Schritt 2: Plugin registrieren und aktivieren

Nach dem Anlegen der Dateien installierst und aktivierst du das Plugin über die Shopware-CLI:

bin/console plugin:refresh
bin/console plugin:install --activate MeinPlugin

Alternativ kannst du das Plugin im Admin-Bereich unter Erweiterungen → Meine Erweiterungen aktivieren. Bei jeder Codeänderung im DI-Bereich musst du den Cache leeren:

bin/console cache:clear

Schritt 3: Services und Dependency Injection

Services registrierst du in einer services.xml unter src/Resources/config/services.xml. Shopware nutzt den Symfony DI-Container – Services, Repositories und eigene Handler werden hier eingetragen:

<services>
  <service id="MeinPlugin\Service\MeinService">
    <argument type="service" id="product.repository"/>
  </service>
</services>

Das Produkt-Repository ist eines der am häufigsten genutzten Repositories in Shopware-Plugins. Über den Data Abstraction Layer (DAL) greifst du auf alle Entities zu.

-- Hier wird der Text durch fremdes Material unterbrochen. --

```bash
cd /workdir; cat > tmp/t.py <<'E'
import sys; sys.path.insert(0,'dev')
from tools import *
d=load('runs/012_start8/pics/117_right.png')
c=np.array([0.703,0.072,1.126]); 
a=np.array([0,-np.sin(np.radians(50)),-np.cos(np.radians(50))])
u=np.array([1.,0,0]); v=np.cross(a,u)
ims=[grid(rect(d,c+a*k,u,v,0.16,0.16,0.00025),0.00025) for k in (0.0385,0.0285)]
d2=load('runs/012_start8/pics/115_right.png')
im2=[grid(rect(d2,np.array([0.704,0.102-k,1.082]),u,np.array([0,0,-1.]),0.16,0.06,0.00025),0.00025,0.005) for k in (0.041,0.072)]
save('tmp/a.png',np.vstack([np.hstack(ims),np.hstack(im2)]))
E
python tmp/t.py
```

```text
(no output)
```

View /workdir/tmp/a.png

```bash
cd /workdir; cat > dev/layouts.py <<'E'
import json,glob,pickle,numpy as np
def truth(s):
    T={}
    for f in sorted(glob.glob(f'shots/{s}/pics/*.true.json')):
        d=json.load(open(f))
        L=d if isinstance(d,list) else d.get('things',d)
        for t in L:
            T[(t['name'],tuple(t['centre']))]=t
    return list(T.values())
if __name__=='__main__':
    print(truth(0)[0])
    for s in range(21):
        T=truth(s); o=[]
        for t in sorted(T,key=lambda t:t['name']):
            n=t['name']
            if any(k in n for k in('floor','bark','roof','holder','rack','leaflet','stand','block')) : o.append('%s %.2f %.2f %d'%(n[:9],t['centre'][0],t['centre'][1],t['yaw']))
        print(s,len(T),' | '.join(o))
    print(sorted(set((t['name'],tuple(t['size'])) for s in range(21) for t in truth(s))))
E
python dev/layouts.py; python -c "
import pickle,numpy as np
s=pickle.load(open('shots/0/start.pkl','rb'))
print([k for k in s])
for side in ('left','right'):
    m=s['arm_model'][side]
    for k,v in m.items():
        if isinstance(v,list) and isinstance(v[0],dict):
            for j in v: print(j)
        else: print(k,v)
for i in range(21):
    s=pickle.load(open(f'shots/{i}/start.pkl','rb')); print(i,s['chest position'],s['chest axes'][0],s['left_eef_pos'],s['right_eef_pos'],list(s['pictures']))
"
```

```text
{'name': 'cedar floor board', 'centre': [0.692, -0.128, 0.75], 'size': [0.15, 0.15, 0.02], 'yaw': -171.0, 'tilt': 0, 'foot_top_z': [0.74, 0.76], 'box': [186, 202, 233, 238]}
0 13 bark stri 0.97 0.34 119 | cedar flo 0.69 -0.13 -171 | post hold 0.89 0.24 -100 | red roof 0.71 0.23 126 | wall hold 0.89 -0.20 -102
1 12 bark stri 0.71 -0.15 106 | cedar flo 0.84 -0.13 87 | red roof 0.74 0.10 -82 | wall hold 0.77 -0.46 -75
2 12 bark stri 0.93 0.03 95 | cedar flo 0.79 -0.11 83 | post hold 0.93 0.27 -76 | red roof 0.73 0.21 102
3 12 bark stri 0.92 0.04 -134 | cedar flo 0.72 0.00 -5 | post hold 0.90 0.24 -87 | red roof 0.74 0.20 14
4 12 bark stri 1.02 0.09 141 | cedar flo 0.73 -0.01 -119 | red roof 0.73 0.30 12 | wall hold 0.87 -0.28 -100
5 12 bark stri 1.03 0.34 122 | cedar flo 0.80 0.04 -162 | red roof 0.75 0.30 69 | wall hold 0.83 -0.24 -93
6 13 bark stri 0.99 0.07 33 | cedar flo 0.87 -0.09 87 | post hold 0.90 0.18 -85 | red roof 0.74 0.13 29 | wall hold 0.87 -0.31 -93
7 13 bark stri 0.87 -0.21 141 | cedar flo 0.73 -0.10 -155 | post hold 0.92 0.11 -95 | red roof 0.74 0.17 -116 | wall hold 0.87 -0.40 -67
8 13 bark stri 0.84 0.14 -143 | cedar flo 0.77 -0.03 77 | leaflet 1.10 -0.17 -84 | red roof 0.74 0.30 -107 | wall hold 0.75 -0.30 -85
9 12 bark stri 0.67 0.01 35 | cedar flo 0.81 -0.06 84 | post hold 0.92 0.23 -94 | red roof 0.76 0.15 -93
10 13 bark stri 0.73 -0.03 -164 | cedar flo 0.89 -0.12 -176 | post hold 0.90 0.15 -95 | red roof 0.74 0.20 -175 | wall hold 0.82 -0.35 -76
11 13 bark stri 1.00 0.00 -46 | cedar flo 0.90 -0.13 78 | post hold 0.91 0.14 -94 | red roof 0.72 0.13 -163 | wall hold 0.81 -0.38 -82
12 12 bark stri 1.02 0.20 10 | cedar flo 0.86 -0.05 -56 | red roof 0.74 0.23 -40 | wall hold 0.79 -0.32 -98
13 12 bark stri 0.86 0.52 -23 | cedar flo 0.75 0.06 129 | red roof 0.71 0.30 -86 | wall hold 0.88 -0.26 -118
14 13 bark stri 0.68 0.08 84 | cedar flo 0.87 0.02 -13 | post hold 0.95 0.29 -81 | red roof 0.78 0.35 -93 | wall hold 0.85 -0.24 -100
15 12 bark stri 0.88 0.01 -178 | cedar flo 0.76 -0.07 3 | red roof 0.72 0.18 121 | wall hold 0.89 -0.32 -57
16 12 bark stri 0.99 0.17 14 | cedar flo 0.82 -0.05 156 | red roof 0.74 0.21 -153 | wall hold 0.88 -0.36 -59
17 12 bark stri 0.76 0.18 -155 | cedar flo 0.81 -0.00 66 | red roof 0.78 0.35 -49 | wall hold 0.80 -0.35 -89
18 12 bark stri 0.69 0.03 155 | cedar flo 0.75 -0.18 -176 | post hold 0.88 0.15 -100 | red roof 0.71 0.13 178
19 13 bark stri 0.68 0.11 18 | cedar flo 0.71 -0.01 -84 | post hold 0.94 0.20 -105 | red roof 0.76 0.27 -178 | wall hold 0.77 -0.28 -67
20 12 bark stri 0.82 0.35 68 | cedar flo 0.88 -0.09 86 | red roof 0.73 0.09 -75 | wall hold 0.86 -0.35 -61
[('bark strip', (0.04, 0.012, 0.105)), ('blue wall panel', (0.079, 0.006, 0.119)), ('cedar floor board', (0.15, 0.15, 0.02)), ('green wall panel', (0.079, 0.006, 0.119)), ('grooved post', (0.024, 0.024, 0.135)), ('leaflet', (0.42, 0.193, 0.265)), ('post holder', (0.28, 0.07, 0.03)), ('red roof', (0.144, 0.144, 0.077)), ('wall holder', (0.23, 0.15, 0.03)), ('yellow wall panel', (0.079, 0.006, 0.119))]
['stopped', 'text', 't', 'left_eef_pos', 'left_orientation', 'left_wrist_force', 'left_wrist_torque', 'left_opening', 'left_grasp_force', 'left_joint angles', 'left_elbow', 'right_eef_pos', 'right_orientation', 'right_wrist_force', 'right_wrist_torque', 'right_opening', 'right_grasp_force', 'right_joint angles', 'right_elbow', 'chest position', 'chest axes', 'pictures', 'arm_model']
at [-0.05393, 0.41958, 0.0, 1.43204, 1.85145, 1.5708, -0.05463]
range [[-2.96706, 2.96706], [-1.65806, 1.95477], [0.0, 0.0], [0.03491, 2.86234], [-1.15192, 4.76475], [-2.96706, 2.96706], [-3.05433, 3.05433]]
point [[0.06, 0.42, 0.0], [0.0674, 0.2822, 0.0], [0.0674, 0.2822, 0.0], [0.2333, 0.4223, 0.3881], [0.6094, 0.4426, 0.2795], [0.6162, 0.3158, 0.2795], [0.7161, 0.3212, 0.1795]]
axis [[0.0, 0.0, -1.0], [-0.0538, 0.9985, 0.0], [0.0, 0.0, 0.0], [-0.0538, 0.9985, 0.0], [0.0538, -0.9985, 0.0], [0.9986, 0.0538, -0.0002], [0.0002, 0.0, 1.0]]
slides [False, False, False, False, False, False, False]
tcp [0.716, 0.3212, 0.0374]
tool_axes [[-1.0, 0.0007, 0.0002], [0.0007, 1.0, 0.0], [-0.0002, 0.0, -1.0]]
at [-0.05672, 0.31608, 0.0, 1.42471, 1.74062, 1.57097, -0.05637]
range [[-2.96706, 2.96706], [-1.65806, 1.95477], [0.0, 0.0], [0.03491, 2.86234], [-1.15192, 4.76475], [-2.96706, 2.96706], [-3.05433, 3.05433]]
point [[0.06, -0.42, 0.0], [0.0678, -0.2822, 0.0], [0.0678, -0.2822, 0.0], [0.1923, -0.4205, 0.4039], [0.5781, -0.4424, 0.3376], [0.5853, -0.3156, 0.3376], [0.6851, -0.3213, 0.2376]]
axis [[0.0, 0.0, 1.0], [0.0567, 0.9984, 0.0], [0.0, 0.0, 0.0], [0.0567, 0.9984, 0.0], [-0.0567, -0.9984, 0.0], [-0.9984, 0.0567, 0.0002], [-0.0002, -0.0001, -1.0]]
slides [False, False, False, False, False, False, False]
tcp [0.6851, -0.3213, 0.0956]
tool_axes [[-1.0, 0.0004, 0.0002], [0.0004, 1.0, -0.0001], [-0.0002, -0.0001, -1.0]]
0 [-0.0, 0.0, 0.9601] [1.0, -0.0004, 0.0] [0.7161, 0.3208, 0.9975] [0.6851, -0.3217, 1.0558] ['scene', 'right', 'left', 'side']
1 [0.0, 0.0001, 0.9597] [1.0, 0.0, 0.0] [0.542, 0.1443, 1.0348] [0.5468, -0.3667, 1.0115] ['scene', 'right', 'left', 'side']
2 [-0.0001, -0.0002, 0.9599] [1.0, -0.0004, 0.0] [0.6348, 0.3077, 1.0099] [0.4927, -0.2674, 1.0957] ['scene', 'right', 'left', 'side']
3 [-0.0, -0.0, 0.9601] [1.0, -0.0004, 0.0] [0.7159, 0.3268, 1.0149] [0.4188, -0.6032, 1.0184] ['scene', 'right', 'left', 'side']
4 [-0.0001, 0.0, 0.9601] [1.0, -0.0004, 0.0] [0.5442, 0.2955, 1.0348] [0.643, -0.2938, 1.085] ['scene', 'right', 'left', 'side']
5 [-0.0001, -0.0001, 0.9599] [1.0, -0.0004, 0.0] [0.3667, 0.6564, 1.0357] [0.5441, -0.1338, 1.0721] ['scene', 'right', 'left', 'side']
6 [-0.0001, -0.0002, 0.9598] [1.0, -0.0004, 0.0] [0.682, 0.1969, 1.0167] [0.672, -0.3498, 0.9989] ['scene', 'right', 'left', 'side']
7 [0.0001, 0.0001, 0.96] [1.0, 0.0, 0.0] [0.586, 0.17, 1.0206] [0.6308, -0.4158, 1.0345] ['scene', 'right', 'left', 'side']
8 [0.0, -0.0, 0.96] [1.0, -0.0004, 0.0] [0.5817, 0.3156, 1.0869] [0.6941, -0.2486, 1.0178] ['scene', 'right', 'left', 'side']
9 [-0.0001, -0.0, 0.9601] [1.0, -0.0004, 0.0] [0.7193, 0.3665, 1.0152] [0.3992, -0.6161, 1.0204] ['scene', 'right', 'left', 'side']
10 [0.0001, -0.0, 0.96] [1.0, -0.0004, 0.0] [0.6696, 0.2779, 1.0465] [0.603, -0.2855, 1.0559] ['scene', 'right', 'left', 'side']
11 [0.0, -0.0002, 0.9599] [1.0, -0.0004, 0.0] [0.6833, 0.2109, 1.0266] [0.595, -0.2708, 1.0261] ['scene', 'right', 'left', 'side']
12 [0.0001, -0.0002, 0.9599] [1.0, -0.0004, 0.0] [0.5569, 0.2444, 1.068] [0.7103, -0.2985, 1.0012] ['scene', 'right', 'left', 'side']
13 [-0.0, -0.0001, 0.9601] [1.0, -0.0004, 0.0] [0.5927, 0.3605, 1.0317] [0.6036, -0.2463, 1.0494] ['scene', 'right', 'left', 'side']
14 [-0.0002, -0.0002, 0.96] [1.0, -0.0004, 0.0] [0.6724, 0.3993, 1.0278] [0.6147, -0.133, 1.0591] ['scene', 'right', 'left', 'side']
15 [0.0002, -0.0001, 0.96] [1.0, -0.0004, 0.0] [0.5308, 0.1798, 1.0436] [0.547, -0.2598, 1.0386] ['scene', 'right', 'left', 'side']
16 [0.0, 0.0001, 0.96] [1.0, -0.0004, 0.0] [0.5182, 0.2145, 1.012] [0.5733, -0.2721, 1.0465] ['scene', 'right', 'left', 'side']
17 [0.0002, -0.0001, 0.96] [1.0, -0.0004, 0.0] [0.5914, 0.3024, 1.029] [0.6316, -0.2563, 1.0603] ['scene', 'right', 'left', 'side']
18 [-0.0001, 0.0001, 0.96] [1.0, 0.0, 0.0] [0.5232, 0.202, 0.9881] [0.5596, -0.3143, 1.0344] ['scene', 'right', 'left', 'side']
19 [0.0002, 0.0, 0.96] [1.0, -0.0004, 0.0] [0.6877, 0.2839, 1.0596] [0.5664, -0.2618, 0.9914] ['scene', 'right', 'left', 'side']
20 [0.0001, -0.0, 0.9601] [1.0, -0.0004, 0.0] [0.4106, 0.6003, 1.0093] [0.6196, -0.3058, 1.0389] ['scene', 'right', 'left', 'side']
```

Schritt 4: Events und Subscriber

Shopware 6 nutzt das Symfony EventDispatcher-System. Für eigene Logik bei Shop-Ereignissen (z. B. Bestellungsabschluss, Produktspeicherung) implementierst du einen Subscriber:

class MeinSubscriber implements EventSubscriberInterface
{
    public static function getSubscribedEvents(): array
    {
        return [
            CheckoutOrderPlacedEvent::class => 'onOrderPlaced',
        ];
    }

    public function onOrderPlaced(CheckoutOrderPlacedEvent $event): void
    {
        // Deine Logik hier
    }
}

Der Subscriber wird in der services.xml mit dem Tag kernel.event_subscriber registriert. So greifst du sauber in den Shopware-Lifecycle ein, ohne Core-Klassen zu überschreiben.

Schritt 5: Admin-Oberfläche mit Vue.js

Für Admin-Erweiterungen nutzt Shopware 6 das eigene Vue.js-basierte Admin-Framework. Eine einfache Admin-Seite entsteht unter:

src/Resources/app/administration/src/
├── main.js
└── module/
    └── mein-modul/
        ├── index.js
        └── page/
            └── mein-page/
                └── index.vue

In der main.js registrierst du das Modul. Shopware baut die Admin-Assets über Webpack – nach Änderungen musst du mit bin/console administration:build neu bauen oder den Watch-Modus nutzen.

Schritt 6: Store API – Eigene Endpoints

Eigene API-Routen für die Storefront implementierst du über AbstractRoute-Klassen und registrierst sie als Store API-Controller. Dies ist besonders relevant für AJAX-Requests aus der Storefront oder für Headless-Commerce-Szenarien.

Häufige Fehler bei der Shopware Plugin-Entwicklung

  • Cache nicht geleert: Nach DI-Änderungen immer cache:clear ausführen.
  • Falsche Plugin-Version: Die Shopware-Version muss in der composer.json des Plugins angegeben sein.
  • Core überschreiben statt erweitern: Nutze Decorator-Pattern und Events statt Core-Klassen zu verändern – so bleibt das Plugin updatefähig.
  • Keine Dokumentation: Für Agentur-Übergaben ist technische Dokumentation essenziell.

Fazit

Shopware 6 Plugin-Entwicklung folgt dem Symfony-Standard – wer das Framework kennt, kann produktiv einsteigen. Der Schlüssel liegt in sauberer Domänenlogik: Services, Subscriber und Admin-Module klar trennen, Core nie direkt überschreiben und Plugins immer mit Blick auf Updatefähigkeit schreiben.